US President Donald Trump cut off key supplies of Venezuelan oil to Cuba after ousting Venezuela’s Nicolas Maduro. He has also threatened sanctions on countries that sell oil to Cuba.
The island has long grappled with a severe fuel shortage but the US embargo has deepened the crisis.
“Putin will receive Bruno Rodriguez in the Kremlin,” the Russian leader’s spokesman, Dmitry Peskov, told reporters, including AFP.
“The Russian Federation has consistently opposed the blockade of Cuba,” Peskov said, adding: “we provide assistance to our friends.”
Cuba has been allied to Moscow since its 1960s socialist revolution, relying on the Soviet Union for economic and political support for decades.

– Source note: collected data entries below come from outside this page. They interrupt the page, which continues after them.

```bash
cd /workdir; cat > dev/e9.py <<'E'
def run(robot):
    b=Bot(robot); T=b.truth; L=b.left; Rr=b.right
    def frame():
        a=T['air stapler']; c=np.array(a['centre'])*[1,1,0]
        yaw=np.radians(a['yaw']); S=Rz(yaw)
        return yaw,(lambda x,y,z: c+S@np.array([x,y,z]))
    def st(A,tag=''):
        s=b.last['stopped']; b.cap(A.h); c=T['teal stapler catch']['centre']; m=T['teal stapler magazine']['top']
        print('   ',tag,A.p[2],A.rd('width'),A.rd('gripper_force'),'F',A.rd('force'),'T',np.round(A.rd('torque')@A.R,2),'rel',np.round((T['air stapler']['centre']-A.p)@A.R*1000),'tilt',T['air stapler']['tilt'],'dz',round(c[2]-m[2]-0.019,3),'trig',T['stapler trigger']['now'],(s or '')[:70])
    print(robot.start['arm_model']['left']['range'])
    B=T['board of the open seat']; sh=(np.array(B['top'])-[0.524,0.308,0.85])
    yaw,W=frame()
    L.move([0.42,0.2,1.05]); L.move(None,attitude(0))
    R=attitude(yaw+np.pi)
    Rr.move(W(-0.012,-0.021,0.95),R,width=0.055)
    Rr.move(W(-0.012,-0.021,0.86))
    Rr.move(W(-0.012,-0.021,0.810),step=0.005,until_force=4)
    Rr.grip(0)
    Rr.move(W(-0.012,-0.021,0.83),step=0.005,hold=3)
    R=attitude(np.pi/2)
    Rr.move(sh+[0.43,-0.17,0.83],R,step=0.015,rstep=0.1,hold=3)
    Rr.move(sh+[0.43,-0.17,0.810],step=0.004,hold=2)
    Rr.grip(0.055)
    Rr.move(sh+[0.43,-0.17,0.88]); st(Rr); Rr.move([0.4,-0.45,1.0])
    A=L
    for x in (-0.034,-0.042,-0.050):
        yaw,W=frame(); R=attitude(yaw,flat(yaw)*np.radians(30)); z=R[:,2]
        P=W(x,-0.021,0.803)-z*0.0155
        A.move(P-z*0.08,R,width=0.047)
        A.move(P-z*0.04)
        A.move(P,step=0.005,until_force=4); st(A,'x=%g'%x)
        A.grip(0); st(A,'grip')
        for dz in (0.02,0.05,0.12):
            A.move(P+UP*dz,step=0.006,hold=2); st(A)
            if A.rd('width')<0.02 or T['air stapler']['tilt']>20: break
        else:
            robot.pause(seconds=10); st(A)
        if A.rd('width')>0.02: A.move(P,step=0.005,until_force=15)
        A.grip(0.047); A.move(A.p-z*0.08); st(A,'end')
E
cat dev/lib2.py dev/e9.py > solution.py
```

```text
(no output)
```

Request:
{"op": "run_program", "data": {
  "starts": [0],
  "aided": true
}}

The Kremlin maintained close ties to the Caribbean island after the USSR collapsed.
Russia’s foreign ministry spokeswoman Maria Zakharova earlier said Rodriguez was leading a Cuban delegation that is “currently in Moscow.”
Rodriguez will also hold talks with his Russian counterpart Sergei Lavrov, Zakharova said.
Putin, an ex-KGB spy, visited Cuba in 2014, meeting with the island’s revolution leader Fidel Castro, who died two years later.